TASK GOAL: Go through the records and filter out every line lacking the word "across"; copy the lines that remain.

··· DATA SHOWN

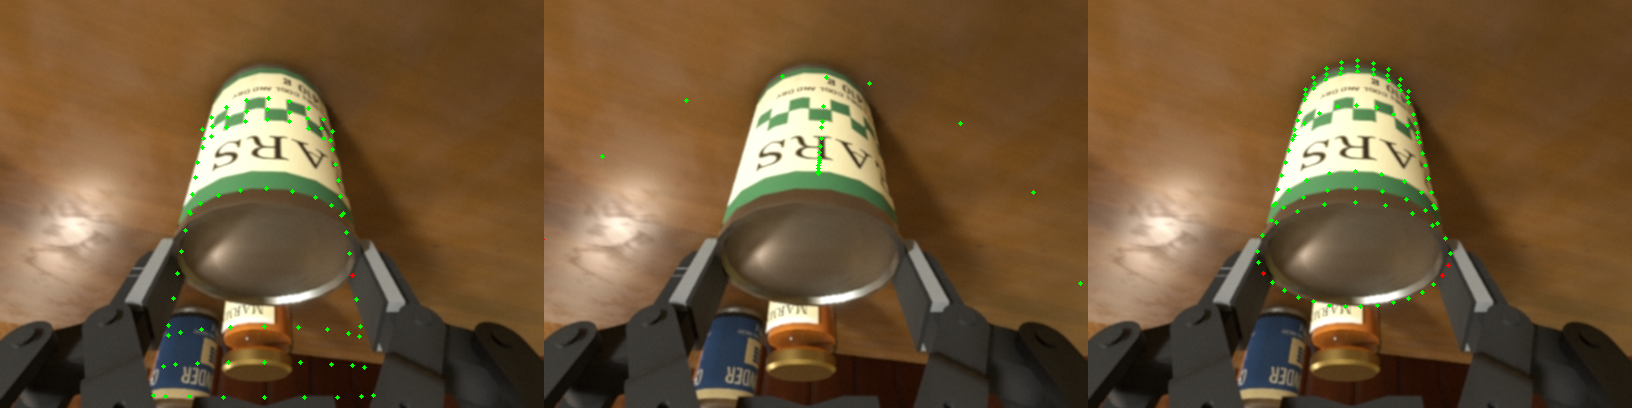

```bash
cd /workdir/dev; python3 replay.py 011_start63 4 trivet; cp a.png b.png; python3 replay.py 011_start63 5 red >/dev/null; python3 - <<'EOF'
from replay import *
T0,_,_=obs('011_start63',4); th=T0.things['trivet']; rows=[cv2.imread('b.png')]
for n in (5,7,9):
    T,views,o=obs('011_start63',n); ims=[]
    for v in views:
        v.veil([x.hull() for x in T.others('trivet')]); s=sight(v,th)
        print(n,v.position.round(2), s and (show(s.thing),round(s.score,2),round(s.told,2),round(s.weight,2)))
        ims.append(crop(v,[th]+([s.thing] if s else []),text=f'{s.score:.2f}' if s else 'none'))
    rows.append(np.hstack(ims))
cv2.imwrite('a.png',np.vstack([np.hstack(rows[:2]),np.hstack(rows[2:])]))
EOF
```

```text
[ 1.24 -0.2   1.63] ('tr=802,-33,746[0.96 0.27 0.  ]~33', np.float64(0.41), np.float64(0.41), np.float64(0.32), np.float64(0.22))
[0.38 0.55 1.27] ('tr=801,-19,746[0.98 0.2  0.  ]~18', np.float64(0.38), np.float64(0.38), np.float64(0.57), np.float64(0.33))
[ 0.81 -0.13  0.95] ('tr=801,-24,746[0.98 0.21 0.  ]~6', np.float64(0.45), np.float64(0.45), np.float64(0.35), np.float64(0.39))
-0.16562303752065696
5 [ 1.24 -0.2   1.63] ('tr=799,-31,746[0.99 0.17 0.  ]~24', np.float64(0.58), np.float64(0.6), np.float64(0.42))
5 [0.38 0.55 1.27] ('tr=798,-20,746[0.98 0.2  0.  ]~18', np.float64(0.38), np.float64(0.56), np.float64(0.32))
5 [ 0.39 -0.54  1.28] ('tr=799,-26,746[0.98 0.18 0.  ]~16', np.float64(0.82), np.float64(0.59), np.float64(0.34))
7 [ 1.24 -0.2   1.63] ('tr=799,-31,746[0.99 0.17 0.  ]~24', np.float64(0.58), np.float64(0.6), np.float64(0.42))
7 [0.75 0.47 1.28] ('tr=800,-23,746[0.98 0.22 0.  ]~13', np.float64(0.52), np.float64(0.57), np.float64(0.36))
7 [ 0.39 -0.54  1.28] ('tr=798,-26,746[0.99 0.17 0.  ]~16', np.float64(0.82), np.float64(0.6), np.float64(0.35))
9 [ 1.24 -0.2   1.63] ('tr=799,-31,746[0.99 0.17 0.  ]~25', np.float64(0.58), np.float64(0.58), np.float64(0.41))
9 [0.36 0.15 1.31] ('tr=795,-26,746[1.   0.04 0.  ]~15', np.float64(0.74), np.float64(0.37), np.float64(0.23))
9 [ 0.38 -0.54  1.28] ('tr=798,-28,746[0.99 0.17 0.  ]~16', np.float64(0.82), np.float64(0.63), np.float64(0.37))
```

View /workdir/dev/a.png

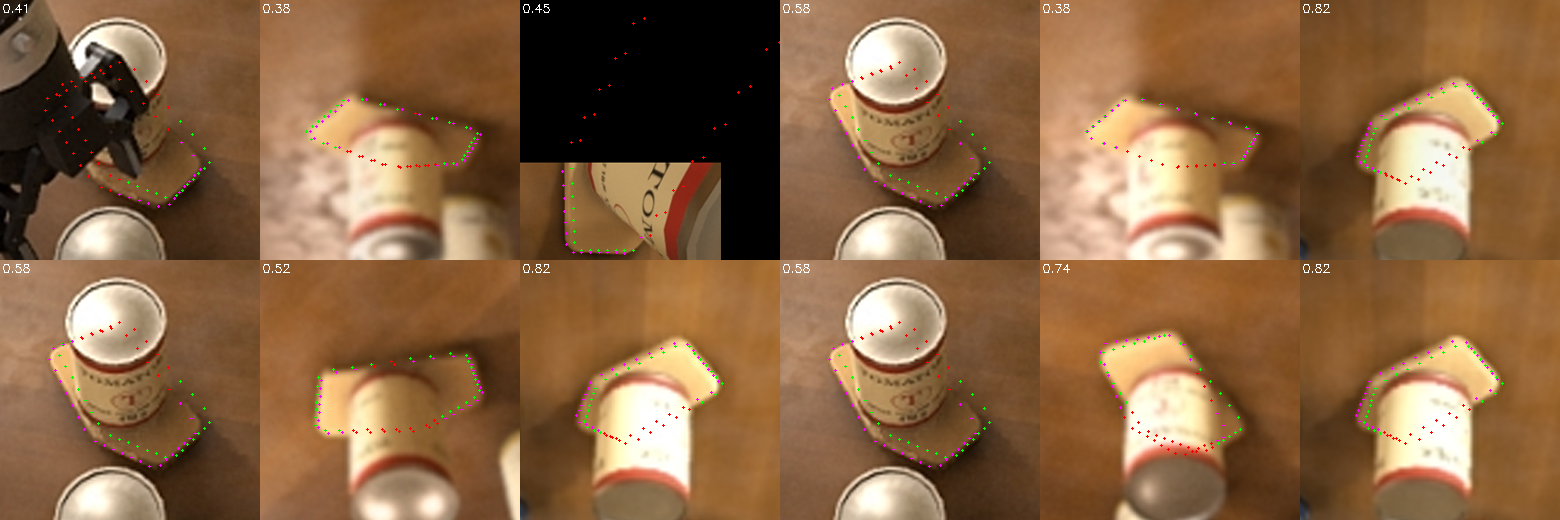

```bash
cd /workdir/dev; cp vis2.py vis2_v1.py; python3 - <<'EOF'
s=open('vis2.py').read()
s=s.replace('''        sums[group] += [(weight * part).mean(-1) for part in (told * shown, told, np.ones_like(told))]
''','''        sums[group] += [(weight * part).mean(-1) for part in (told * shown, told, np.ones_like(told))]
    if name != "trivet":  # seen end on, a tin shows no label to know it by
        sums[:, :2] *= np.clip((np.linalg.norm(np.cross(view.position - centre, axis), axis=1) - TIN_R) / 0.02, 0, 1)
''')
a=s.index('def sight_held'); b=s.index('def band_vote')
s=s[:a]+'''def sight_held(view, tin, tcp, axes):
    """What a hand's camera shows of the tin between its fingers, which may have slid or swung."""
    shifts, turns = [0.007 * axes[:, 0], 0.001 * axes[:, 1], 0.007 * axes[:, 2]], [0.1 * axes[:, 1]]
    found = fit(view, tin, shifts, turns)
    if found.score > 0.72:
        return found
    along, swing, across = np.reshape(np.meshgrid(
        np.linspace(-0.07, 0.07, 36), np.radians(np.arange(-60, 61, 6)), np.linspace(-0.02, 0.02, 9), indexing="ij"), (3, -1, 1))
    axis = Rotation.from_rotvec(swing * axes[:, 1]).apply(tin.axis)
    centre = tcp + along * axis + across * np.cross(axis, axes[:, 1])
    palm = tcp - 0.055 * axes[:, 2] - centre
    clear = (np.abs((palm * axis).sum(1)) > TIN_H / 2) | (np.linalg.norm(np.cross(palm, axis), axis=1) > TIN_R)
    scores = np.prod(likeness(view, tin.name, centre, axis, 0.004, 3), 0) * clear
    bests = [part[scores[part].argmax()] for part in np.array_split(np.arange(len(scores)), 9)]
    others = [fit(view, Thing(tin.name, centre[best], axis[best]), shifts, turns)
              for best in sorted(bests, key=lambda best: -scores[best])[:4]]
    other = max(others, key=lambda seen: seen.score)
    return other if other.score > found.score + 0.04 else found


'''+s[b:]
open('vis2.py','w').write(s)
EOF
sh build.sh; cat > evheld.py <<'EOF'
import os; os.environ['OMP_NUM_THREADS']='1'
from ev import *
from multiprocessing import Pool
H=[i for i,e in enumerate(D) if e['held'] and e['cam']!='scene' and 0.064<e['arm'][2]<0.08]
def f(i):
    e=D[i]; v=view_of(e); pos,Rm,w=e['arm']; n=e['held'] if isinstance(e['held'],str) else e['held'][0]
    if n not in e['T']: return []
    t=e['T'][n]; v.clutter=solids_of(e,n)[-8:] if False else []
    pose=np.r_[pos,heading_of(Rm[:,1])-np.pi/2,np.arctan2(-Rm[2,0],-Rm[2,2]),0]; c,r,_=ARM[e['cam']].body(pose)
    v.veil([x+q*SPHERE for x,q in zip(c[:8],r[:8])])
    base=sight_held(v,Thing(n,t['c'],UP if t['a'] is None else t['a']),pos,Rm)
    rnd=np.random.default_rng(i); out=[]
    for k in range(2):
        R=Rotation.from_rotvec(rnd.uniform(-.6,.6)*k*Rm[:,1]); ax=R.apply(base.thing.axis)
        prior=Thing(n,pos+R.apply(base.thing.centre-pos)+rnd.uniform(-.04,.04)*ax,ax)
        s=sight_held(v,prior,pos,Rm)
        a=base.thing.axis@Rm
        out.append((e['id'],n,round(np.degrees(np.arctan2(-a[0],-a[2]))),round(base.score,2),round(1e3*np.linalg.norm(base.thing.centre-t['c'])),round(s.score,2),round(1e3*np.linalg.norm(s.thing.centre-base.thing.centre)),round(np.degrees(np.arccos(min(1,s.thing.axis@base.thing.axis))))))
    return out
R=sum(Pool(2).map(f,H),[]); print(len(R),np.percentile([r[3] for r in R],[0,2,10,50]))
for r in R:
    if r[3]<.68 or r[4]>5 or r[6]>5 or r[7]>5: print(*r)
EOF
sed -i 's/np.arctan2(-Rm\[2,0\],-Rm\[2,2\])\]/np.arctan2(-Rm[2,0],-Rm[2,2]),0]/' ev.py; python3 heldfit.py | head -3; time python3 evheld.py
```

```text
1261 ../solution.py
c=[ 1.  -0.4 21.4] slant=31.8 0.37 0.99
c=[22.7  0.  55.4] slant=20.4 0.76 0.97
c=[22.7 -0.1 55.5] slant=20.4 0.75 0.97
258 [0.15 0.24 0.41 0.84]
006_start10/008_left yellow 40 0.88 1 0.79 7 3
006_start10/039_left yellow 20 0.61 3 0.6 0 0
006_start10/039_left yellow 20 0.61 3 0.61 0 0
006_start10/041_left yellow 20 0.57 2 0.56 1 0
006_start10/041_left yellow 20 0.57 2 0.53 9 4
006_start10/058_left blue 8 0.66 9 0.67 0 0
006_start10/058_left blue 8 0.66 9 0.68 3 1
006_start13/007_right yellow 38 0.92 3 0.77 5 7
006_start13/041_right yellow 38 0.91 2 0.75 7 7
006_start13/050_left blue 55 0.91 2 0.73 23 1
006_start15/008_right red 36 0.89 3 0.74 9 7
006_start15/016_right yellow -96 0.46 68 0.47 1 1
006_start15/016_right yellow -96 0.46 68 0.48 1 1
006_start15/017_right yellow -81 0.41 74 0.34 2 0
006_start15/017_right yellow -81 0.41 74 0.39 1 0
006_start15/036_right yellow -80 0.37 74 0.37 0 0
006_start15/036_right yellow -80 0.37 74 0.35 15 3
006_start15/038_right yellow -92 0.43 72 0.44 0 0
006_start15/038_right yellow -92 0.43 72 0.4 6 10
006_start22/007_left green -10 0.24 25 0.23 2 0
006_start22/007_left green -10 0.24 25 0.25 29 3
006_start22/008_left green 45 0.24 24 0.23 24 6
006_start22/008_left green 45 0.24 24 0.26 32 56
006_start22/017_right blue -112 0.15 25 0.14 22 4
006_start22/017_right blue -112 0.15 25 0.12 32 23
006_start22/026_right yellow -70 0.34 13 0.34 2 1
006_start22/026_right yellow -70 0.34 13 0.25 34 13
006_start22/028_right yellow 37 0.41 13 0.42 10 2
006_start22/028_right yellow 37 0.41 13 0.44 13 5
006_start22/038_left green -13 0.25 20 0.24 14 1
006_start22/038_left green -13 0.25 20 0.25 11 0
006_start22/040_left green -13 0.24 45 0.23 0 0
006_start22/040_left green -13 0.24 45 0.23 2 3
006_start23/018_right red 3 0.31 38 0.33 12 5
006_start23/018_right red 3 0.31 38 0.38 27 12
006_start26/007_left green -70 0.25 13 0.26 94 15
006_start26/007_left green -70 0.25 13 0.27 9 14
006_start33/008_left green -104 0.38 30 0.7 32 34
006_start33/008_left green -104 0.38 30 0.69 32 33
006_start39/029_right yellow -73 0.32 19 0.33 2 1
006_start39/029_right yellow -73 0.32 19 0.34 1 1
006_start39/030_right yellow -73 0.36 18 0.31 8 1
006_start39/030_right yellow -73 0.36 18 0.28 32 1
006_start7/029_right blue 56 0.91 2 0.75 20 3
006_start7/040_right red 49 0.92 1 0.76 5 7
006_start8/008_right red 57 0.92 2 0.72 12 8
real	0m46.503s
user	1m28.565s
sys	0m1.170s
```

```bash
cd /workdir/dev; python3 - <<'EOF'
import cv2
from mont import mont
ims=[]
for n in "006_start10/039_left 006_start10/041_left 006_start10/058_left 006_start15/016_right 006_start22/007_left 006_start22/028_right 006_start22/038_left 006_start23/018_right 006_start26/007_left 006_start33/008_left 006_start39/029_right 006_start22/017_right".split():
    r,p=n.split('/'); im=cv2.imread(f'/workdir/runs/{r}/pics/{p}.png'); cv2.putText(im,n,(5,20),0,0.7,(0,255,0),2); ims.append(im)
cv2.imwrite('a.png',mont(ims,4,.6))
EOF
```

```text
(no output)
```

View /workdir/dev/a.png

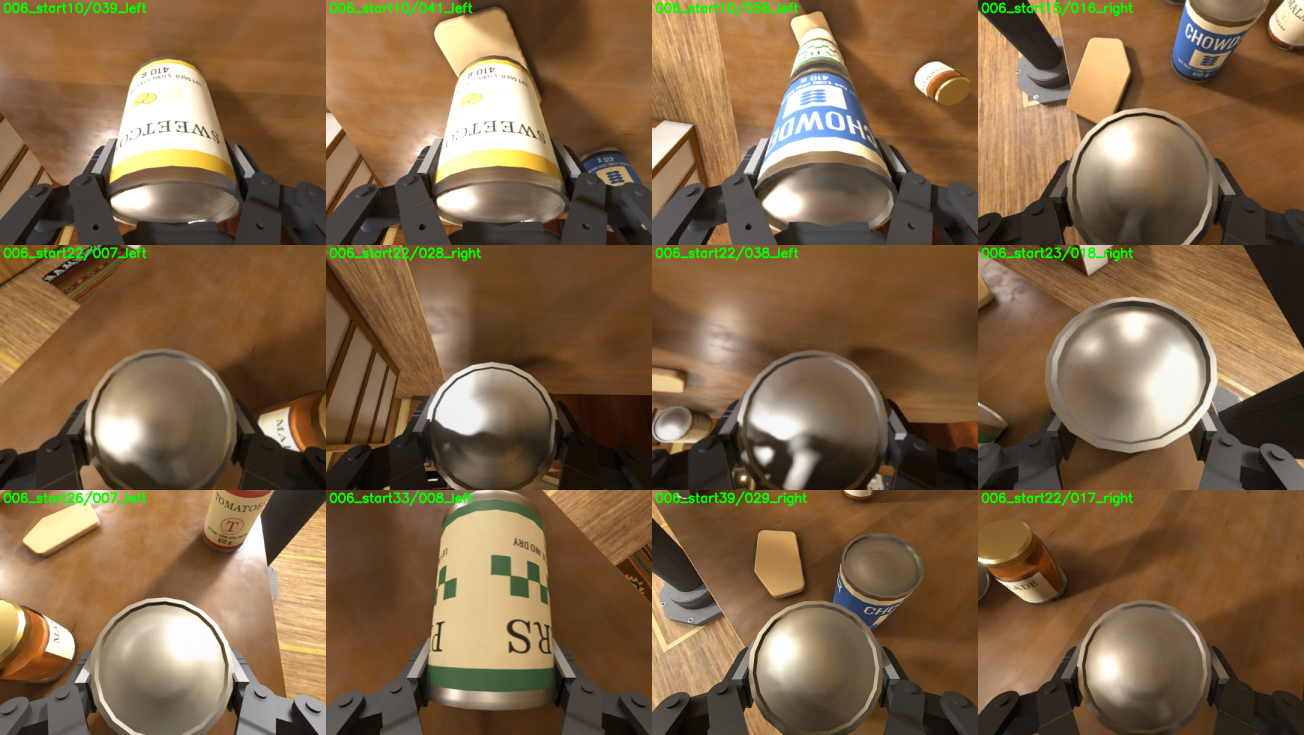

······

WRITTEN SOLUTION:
    along, swing, across = np.reshape(np.meshgrid(
    centre = tcp + along * axis + across * np.cross(axis, axes[:, 1])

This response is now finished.